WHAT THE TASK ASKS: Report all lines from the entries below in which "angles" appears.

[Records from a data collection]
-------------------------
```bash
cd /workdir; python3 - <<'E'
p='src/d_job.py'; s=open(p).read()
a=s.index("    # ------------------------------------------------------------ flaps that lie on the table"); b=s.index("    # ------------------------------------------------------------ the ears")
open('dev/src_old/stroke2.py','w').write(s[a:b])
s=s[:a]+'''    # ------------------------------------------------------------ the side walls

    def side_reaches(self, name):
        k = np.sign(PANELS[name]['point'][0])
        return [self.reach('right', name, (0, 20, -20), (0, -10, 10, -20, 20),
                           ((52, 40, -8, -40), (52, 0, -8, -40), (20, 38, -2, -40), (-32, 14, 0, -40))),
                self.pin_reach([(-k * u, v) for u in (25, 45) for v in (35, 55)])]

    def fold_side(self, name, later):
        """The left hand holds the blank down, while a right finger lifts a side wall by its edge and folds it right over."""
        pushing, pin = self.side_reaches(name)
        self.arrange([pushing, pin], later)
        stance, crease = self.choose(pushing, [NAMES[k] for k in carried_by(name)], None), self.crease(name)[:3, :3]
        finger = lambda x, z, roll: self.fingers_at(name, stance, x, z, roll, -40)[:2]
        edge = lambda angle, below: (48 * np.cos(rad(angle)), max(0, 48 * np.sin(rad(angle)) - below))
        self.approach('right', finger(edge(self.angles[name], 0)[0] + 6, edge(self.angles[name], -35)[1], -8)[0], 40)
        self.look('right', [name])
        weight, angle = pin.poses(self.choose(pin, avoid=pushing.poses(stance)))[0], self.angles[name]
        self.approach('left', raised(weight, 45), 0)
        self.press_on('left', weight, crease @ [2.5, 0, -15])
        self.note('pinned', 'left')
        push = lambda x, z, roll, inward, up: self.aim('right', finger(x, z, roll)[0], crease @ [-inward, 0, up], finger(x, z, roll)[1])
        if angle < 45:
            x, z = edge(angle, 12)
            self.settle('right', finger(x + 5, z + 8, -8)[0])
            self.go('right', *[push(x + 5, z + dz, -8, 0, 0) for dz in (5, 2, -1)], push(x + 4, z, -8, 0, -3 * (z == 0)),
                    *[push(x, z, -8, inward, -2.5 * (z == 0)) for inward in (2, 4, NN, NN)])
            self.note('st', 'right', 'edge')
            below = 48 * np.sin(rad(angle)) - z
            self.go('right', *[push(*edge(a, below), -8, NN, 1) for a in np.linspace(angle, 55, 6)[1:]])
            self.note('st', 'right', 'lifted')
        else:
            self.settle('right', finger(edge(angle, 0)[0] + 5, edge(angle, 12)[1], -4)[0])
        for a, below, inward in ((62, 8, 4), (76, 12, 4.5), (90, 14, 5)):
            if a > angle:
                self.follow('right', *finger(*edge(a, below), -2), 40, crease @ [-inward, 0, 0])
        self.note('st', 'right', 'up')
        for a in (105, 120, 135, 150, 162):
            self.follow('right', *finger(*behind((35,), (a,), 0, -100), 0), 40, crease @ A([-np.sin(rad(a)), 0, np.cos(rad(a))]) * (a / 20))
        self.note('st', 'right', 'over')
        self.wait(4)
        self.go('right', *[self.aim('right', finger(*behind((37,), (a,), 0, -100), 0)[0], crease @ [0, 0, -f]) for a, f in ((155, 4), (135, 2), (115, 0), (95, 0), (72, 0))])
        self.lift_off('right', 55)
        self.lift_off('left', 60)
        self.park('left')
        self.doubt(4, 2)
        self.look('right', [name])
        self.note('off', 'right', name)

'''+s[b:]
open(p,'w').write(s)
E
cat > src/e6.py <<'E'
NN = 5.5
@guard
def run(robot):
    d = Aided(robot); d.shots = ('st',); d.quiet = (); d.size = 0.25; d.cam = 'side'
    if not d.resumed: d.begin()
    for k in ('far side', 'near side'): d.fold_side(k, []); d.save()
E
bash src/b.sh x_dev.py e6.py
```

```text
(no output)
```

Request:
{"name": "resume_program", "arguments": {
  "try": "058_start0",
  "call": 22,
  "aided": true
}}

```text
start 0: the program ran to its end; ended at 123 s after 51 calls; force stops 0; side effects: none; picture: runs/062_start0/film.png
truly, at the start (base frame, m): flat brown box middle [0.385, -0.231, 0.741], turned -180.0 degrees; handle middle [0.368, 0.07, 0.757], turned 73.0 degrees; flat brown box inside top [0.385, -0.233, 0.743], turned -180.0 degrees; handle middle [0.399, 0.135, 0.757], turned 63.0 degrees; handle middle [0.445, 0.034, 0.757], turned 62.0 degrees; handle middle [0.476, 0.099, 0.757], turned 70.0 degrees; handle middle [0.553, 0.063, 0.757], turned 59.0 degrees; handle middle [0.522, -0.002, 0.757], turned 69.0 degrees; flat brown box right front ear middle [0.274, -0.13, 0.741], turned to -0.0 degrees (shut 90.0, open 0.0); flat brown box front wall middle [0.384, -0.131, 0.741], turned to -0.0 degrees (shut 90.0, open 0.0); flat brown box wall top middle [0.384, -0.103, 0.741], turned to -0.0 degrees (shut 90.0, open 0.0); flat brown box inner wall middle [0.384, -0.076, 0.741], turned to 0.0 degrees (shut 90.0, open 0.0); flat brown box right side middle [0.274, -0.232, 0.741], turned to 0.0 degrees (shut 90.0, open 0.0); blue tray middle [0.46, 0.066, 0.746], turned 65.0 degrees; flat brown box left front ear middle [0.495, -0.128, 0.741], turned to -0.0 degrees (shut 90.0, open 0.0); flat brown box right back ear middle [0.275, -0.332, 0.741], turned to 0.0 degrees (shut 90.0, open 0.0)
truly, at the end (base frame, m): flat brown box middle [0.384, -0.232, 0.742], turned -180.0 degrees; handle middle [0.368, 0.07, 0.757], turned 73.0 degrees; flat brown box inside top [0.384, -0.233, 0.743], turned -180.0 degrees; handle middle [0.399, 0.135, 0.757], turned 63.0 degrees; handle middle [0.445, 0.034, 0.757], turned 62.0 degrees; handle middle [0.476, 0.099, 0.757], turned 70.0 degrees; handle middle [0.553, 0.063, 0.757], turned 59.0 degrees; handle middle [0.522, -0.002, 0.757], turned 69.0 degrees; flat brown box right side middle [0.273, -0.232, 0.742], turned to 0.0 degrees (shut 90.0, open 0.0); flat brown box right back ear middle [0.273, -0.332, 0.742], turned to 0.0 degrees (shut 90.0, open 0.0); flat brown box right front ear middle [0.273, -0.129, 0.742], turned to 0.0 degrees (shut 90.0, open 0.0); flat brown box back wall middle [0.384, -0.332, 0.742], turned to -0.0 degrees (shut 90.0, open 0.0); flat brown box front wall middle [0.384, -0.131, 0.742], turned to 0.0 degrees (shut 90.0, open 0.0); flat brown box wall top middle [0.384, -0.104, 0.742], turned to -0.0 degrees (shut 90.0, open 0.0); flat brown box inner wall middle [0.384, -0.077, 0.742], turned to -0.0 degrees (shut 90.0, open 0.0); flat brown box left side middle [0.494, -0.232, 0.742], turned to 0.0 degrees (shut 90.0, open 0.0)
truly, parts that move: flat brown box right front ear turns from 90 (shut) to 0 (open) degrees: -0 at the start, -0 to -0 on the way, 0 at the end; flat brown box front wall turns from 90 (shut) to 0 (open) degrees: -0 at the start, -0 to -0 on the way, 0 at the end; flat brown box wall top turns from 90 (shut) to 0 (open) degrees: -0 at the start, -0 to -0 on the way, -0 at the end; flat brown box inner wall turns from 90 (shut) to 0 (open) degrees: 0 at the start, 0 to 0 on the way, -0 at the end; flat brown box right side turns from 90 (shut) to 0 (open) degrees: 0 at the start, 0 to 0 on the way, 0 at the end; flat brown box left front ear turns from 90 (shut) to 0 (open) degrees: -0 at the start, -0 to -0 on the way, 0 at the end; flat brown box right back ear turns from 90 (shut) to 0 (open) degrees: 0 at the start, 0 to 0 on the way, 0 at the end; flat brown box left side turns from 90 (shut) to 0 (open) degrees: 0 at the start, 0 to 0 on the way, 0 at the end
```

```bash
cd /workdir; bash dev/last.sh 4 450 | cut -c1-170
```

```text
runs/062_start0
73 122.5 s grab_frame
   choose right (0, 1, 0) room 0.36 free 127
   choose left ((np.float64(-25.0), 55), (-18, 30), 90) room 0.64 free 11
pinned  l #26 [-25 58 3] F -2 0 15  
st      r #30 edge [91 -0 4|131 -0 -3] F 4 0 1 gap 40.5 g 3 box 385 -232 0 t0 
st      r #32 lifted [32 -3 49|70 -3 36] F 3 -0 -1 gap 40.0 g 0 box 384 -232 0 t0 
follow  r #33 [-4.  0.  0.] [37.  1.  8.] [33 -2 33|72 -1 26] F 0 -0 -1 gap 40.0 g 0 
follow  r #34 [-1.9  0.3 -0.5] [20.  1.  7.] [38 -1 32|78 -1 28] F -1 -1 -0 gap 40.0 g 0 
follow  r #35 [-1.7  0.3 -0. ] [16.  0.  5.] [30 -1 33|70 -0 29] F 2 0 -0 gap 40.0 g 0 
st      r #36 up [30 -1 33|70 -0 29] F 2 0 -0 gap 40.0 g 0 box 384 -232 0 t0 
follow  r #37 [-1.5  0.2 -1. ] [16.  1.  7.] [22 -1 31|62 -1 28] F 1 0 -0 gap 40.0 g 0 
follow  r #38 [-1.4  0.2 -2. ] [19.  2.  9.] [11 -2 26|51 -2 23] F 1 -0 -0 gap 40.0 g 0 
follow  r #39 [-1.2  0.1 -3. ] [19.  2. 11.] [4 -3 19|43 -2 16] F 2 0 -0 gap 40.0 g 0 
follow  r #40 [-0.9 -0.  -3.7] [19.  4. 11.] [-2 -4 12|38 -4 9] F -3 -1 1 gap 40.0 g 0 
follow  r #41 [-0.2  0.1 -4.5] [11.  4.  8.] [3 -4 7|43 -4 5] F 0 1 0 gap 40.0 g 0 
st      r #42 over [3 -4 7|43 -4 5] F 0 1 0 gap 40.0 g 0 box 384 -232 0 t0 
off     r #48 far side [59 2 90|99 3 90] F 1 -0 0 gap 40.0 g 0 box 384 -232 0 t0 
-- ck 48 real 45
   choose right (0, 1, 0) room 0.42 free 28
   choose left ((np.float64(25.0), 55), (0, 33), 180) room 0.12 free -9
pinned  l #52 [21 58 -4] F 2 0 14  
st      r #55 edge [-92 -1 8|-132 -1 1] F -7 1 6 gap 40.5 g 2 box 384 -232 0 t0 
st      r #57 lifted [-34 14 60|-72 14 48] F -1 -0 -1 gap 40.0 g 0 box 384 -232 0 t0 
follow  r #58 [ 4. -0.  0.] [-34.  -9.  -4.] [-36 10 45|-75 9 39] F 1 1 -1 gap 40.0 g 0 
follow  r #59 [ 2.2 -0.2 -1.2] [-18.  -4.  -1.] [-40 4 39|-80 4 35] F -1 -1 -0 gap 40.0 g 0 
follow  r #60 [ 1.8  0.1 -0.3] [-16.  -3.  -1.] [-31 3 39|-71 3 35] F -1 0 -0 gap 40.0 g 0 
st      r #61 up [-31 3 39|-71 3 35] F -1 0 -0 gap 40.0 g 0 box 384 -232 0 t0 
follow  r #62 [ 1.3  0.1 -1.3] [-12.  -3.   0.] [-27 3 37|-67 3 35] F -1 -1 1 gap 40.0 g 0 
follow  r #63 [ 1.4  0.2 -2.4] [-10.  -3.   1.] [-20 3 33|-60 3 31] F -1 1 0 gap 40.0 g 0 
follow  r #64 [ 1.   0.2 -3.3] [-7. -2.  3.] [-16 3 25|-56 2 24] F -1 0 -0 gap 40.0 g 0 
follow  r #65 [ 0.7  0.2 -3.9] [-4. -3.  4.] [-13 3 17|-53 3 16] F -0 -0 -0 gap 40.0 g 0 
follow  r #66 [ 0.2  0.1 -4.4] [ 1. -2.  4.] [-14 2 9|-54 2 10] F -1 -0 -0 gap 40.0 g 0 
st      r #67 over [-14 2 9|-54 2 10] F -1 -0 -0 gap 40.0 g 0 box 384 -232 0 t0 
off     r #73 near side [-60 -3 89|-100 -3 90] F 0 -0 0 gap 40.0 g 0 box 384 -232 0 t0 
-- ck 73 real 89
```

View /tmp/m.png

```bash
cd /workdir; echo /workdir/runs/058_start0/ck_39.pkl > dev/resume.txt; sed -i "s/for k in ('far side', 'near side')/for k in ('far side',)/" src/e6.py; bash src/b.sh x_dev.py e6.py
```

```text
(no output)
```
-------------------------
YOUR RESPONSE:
        self.approach('right', finger(edge(self.angles[name], 0)[0] + 6, edge(self.angles[name], -35)[1], -8)[0], 40)
        weight, angle = pin.poses(self.choose(pin, avoid=pushing.poses(stance)))[0], self.angles[name]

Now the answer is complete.